Premorbid-personal features of formation of somatonosognosia...

Premorbid-personal features of somatosognosia formation

Somatosognosia is a psychological characteristic of somatic health, which is determined by the content of the person's relationship to their health and is the result of the interaction of the individual, the disease and the situation associated with it.

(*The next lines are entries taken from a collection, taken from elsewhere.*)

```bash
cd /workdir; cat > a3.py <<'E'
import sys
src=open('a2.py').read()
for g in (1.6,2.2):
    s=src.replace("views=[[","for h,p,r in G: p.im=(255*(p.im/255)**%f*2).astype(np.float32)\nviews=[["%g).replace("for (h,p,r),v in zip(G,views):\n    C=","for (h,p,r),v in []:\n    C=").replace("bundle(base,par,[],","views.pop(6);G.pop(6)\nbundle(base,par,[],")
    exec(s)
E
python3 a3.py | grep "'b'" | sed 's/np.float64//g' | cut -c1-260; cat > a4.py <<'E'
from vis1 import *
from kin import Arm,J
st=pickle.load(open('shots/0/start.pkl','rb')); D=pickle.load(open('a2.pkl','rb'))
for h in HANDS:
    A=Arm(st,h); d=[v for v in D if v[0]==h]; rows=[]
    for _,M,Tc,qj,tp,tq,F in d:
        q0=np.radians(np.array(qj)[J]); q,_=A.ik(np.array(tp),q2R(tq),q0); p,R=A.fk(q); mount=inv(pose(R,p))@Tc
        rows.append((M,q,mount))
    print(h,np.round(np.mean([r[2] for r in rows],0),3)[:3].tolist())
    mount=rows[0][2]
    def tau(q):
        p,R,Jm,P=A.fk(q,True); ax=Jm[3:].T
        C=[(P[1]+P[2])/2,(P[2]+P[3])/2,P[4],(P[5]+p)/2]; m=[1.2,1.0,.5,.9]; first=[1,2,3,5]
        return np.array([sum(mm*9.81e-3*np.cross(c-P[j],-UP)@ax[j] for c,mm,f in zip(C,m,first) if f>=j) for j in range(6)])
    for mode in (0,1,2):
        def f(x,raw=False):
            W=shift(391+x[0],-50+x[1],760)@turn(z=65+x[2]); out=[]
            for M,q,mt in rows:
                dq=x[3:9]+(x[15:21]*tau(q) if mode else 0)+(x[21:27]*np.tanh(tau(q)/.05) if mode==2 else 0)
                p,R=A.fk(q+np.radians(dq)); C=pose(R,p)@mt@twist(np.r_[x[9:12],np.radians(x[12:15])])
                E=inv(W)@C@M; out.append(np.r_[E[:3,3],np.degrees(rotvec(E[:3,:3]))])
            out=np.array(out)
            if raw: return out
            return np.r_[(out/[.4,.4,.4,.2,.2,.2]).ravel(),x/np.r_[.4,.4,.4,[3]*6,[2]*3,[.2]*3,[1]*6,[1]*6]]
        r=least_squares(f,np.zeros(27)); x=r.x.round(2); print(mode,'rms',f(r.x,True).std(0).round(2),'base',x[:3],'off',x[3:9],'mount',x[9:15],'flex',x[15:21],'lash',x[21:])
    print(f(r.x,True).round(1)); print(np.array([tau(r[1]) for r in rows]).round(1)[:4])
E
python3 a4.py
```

The determining role in the formation of somatonosognosia is played by the personality with the inherent features of the biological, psychological and socio-psychological level. Personal features, respectively, contribute to or hinder the rehabilitation and adaptation of the patient.

The biological level the level of consideration of personality involves analysis primarily of physiological indicators of response to the disease: the resistance of the organism and its individual systems to the transfer of extreme conditions of life, the specific functioning of sensory systems, musculoskeletal and muscular system, as well as strength, mobility and balance of nerve processes.

Psychological the level of personal analysis concerns primarily mental cognitive processes, mental properties and states, emotions and the will of the patient. Cognitive processes act in this case as the primary regulators of behavior, the psychic properties determine the qualitative and quantitative characteristics of the response to the disease and participate in the formation of personal relationships. Mental states, in turn, are the common background of the course of mental processes and mental properties, which is manifested in the vivacity or depression, joy or dullness of the individual.

Socially-psychological level provides an opportunity to analyze the relationship of the individual with others and society as a whole. At this level, there is an active process of shaping social needs, interests, motives and attitudes, ie. individual socialization of a person. The essence of individual socialization lies in the formation of the inner world of man, the development of a system of social relations and a common line of behavior in relation to the evolving reality and himself.

In the most general form, it can be said that the biological level of personality analysis characterizes the sensorological stage of the development of disability, the psychological level is more connected with the evaluation stage, and the socio-psychological level of analysis manifests itself at the stage of the patient's attitude to his illness formation.

Personality reactions to somatic suffering

Personal reactions to somatic suffering can be classified as follows: normosomatonosognosia, hypersomatonosognosia, hypo-somnonosognosia, dissomatonosognosia.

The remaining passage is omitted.